“He Spat in My Face, Then Scored 50 on My Team” — Red Auerbach Once Opened Up on Why He Never Liked Wilt Chamberlain, Calling Him the Most Disrespectful and Dangerous Man He Ever Coached Against
Red Auerbach built his legacy on discipline, strategy, and winning. The legendary Boston Celtics coach orchestrated one of the most dominant dynasties in NBA history, guiding the team to nine championships during his coaching tenure. But behind the victories and the trademark cigar smoke, Auerbach carried a grudge that never quite faded — against one man: Wilt Chamberlain.

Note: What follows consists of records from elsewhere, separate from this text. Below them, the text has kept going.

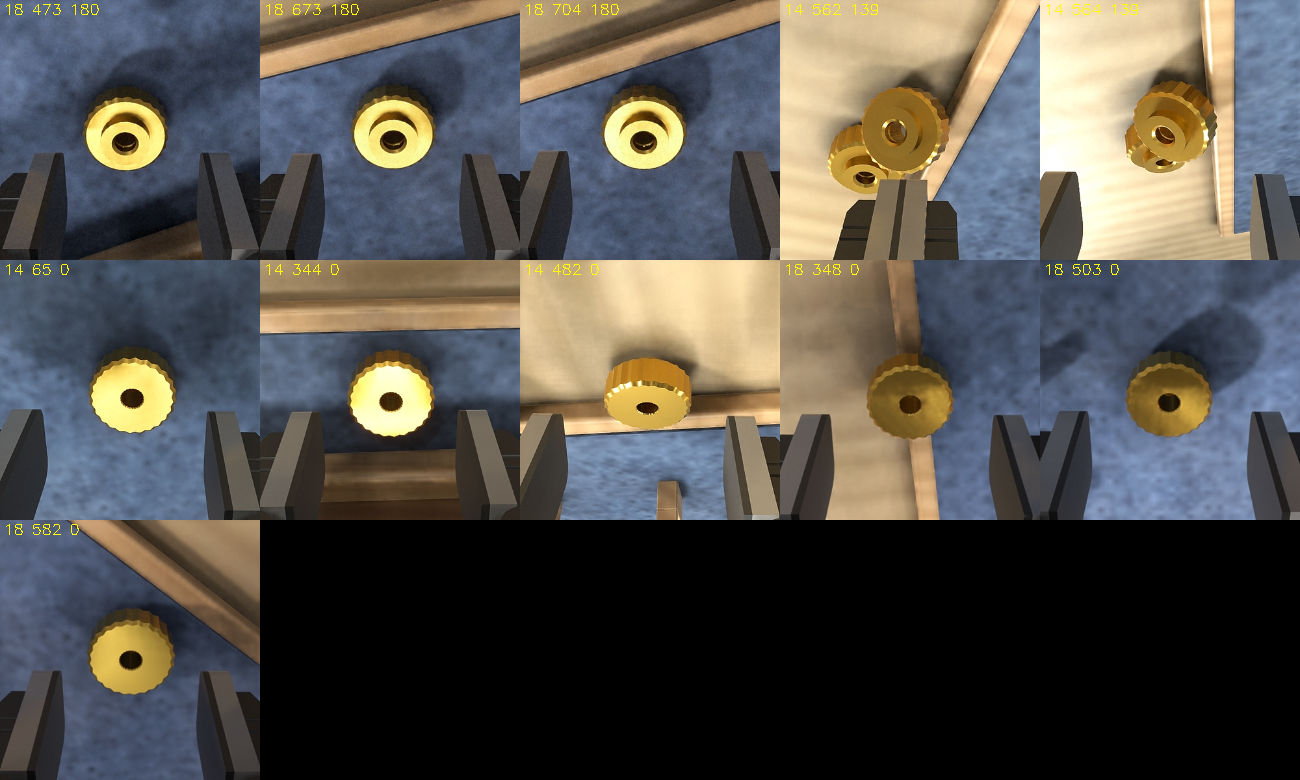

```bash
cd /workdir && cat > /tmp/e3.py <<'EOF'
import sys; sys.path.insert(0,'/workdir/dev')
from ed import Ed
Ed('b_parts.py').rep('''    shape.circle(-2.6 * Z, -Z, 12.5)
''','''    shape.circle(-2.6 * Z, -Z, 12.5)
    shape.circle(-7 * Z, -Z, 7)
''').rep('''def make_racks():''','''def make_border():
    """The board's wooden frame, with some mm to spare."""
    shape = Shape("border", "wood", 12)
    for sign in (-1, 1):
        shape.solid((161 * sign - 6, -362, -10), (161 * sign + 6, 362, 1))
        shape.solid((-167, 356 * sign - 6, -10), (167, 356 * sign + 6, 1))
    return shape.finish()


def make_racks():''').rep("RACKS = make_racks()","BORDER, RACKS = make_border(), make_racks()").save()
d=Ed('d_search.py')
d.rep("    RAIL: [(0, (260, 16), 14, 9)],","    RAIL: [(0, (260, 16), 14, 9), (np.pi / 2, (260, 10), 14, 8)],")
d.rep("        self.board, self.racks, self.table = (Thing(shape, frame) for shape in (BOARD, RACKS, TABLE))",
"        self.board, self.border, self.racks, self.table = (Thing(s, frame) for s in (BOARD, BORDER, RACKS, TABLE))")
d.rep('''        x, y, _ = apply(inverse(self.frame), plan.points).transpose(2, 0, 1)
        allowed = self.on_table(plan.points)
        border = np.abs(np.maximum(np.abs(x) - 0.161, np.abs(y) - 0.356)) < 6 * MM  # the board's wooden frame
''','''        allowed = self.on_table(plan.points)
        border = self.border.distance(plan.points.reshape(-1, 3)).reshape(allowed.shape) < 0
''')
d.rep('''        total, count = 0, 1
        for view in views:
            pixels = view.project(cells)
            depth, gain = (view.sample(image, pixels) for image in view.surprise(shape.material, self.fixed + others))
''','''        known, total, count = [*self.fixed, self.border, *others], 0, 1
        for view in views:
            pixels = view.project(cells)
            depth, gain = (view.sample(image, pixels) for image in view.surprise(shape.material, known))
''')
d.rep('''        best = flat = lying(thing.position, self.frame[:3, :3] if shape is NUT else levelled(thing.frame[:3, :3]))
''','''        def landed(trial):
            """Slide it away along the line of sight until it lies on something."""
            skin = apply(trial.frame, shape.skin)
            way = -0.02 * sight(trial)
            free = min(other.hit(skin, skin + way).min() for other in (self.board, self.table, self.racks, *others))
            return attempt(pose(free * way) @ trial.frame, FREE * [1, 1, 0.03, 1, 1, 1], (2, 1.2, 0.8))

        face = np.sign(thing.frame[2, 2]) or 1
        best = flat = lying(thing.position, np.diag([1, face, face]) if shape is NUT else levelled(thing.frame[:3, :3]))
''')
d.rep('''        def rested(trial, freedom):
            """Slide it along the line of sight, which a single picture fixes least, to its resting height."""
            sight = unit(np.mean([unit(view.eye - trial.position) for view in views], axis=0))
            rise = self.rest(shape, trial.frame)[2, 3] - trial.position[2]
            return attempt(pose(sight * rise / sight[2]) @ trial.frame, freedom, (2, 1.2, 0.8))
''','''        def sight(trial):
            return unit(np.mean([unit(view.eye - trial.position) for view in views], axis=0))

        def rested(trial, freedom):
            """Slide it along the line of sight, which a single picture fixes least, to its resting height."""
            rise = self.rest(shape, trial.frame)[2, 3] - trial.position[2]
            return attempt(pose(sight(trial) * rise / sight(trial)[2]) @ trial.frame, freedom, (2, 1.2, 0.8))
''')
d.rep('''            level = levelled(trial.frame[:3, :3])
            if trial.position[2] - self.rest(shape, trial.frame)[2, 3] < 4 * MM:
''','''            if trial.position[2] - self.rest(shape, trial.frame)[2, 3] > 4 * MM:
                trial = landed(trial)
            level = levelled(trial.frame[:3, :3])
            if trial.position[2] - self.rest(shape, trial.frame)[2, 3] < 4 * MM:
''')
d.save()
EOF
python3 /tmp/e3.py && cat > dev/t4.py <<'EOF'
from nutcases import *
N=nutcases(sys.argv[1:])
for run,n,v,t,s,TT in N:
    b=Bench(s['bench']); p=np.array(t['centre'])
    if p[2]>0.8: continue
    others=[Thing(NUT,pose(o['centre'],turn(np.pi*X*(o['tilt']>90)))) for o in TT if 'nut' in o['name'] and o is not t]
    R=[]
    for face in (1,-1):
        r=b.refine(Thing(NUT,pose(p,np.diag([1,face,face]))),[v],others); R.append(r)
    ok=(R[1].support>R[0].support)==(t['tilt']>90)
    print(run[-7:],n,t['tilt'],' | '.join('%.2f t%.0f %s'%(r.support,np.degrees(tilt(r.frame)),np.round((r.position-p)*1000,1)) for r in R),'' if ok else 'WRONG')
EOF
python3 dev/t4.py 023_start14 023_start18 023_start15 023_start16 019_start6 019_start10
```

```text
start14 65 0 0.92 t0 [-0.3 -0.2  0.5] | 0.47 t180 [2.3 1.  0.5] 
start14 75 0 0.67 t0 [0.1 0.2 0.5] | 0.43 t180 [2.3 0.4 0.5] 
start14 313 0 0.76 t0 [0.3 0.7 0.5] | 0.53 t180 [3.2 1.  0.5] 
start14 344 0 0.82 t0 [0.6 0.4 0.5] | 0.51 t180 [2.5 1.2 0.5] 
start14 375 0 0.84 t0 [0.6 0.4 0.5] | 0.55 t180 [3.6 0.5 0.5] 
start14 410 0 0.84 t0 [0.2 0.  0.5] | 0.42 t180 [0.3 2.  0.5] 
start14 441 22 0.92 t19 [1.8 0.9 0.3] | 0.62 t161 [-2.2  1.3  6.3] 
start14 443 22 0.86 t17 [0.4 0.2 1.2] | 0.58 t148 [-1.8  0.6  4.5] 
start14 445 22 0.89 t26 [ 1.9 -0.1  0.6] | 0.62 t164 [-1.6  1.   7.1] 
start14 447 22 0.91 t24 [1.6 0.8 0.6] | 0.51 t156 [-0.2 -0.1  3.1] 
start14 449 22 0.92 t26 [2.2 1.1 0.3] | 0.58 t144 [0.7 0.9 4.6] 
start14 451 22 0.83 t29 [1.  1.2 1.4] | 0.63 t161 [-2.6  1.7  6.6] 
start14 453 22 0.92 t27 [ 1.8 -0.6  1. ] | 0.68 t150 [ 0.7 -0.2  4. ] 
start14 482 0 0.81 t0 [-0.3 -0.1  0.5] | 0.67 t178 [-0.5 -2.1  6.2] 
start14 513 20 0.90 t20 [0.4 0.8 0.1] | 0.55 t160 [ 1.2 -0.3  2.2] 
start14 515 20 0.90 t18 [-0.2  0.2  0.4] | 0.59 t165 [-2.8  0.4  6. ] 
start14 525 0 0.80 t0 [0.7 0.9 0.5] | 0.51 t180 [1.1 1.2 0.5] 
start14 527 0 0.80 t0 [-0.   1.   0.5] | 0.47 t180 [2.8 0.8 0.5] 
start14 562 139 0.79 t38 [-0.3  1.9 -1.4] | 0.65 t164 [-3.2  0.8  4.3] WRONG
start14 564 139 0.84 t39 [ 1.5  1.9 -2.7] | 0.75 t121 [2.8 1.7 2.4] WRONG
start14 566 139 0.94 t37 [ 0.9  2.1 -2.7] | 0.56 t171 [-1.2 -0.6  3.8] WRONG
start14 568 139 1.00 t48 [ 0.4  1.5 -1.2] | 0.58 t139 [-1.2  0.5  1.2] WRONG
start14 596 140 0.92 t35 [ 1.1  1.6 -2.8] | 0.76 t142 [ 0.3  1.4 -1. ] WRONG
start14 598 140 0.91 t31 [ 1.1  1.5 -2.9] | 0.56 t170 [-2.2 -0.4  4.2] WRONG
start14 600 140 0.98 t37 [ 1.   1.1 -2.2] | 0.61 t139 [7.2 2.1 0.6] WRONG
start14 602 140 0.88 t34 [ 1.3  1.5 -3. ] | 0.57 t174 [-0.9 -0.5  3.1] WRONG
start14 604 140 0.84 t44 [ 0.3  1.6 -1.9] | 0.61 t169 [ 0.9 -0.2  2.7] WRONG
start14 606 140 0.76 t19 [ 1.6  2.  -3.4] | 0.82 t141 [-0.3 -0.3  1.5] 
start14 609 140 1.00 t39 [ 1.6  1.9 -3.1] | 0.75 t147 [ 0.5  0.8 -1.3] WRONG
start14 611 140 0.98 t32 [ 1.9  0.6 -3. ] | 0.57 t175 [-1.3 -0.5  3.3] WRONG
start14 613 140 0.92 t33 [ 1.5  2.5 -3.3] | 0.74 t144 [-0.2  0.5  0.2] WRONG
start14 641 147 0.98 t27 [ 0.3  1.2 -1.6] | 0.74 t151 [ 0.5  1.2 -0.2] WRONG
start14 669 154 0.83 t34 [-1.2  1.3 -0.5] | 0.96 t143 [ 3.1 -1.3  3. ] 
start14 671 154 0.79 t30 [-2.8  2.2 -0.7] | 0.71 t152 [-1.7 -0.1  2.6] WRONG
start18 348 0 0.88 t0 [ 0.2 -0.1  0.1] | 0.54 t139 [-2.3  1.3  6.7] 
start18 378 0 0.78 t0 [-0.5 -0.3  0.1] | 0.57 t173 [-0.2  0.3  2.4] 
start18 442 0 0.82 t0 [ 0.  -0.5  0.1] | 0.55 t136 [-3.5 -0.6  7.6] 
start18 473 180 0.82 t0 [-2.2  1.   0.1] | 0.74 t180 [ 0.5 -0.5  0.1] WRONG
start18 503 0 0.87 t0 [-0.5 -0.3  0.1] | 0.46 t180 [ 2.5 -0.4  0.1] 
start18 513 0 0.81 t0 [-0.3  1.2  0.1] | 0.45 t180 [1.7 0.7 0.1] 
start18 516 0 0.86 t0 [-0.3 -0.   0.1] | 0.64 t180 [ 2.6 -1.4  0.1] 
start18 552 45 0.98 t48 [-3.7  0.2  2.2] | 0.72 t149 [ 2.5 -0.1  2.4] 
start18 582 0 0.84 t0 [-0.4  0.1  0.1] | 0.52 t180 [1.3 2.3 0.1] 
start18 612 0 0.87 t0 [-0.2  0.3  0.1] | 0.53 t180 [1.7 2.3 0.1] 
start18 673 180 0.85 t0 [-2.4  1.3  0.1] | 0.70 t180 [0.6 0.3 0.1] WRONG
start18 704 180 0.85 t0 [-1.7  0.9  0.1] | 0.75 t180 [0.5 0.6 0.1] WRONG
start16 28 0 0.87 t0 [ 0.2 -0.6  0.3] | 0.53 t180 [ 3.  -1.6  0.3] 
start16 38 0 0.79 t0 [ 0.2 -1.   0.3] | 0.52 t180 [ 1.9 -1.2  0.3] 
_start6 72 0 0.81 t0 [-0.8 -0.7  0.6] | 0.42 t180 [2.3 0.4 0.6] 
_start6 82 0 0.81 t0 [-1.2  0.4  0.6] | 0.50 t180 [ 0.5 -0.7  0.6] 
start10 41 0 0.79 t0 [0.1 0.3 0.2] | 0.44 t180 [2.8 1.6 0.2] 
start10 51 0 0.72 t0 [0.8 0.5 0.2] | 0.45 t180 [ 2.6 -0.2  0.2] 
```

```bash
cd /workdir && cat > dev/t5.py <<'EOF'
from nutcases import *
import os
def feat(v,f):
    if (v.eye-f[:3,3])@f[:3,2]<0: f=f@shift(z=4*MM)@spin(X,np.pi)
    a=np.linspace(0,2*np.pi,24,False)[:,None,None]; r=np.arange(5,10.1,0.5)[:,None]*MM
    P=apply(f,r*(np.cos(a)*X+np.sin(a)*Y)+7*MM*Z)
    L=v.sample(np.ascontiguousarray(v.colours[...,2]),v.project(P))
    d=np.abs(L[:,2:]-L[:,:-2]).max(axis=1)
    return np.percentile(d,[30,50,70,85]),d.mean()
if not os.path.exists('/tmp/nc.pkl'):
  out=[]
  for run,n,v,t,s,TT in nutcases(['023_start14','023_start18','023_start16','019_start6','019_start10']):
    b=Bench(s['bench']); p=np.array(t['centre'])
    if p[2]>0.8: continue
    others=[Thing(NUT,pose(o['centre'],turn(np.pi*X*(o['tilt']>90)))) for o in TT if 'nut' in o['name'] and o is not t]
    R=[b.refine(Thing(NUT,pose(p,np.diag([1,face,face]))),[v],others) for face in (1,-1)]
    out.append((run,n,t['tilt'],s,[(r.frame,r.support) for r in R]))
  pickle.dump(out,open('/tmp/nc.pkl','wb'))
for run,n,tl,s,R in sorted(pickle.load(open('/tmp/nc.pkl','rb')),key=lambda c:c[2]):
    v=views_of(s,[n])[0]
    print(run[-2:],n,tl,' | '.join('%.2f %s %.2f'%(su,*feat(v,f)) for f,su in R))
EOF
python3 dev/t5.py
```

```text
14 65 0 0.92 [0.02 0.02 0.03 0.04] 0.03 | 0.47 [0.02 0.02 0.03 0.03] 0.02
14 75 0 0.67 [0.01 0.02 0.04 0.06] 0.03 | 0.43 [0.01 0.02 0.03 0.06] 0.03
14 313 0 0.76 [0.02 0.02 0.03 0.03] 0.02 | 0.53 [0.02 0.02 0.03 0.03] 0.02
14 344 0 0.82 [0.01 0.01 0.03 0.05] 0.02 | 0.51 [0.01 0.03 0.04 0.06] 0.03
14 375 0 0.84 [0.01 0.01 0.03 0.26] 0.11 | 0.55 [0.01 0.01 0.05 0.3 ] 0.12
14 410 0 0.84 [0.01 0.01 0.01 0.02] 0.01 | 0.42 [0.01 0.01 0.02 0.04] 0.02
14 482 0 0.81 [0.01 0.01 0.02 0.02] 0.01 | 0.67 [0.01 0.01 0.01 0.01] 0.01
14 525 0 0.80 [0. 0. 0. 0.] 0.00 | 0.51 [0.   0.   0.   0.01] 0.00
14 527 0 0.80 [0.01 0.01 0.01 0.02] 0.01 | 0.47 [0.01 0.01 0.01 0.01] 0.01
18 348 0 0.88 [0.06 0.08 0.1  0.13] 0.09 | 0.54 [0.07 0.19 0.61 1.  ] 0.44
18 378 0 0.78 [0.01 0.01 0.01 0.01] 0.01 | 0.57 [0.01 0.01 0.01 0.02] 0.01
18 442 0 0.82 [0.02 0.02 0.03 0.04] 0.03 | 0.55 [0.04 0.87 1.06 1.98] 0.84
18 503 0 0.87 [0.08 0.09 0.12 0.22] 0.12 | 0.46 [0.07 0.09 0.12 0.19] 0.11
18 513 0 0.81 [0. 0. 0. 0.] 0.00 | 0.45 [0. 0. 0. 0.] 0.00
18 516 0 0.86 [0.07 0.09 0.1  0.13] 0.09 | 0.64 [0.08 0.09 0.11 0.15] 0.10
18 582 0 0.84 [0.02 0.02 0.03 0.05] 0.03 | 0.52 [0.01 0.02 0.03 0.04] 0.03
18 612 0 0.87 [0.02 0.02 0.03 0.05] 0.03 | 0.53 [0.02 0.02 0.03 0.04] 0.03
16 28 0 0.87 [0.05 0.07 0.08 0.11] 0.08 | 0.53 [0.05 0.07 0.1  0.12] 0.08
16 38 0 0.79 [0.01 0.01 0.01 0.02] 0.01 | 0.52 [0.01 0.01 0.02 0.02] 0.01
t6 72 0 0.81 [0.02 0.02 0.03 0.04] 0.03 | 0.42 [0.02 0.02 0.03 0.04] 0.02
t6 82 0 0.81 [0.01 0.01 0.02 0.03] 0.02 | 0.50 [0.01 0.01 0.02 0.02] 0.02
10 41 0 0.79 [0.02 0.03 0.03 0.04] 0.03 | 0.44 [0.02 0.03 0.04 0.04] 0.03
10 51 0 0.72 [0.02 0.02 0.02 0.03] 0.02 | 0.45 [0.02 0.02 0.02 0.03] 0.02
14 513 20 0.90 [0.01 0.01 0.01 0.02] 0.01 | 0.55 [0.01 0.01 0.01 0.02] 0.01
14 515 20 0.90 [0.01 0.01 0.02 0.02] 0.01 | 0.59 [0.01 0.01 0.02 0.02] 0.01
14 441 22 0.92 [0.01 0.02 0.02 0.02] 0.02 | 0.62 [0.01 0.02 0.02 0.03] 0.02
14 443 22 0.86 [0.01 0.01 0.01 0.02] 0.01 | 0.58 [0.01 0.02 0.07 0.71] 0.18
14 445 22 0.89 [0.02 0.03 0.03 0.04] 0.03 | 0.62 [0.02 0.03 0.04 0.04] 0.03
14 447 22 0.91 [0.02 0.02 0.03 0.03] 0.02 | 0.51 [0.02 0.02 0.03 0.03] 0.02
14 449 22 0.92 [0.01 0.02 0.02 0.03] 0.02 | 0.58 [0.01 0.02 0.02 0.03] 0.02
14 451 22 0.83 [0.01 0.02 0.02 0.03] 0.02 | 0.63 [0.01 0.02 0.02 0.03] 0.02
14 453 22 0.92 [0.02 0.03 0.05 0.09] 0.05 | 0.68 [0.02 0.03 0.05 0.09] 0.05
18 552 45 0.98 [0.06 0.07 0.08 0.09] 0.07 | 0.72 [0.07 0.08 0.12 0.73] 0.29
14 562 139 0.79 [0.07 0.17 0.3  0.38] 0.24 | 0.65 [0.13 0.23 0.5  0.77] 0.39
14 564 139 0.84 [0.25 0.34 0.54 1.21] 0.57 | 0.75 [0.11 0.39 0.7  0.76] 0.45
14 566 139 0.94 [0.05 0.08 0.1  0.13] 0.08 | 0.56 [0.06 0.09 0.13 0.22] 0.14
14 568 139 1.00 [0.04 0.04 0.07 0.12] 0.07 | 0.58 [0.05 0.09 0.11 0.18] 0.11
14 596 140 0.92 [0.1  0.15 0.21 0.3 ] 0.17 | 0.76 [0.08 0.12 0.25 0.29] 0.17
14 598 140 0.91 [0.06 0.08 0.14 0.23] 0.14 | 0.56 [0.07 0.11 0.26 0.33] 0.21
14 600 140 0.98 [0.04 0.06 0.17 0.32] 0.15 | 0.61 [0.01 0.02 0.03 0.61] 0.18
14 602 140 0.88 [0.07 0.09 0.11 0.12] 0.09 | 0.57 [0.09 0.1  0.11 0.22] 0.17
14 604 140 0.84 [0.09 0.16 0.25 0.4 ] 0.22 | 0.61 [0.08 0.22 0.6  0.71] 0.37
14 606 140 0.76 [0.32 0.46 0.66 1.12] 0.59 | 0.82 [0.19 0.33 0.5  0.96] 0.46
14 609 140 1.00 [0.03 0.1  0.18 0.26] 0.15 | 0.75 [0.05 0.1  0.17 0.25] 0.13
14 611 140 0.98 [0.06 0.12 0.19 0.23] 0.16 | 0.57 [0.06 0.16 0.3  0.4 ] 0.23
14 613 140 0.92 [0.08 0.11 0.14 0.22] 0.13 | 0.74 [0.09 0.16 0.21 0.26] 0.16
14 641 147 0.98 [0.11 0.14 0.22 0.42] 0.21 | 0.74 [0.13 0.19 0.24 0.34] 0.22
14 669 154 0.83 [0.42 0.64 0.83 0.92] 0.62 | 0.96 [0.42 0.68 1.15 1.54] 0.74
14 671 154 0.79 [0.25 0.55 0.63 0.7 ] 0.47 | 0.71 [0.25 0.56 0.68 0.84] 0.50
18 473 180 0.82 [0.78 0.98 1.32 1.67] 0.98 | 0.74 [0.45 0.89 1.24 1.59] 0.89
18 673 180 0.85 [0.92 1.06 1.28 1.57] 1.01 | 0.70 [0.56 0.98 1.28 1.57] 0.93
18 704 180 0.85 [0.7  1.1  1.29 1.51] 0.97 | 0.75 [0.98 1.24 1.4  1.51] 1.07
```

In candid moments later in life, Red didn’t mince words when asked about Chamberlain.
“I never liked Wilt,” Auerbach once said. “He disrespected me every chance he got. He spat in my face — not literally, but with his mouth, with the way he talked. But then he’d back it up.”
One moment in particular stuck with the Hall of Fame coach — the now-legendary game on January 28, 1962. Wilt Chamberlain, playing for the Philadelphia Warriors, swaggered into the Boston Garden with a storm in his eyes. He didn’t come to play basketball. He came to dominate.
“He walked up to me before the game, stared me dead in the face, and said, ‘Red, I’m going to drop 40 on your boys tonight.’ I laughed. I had Bill Russell. I had the best team in the league,” Auerbach recalled.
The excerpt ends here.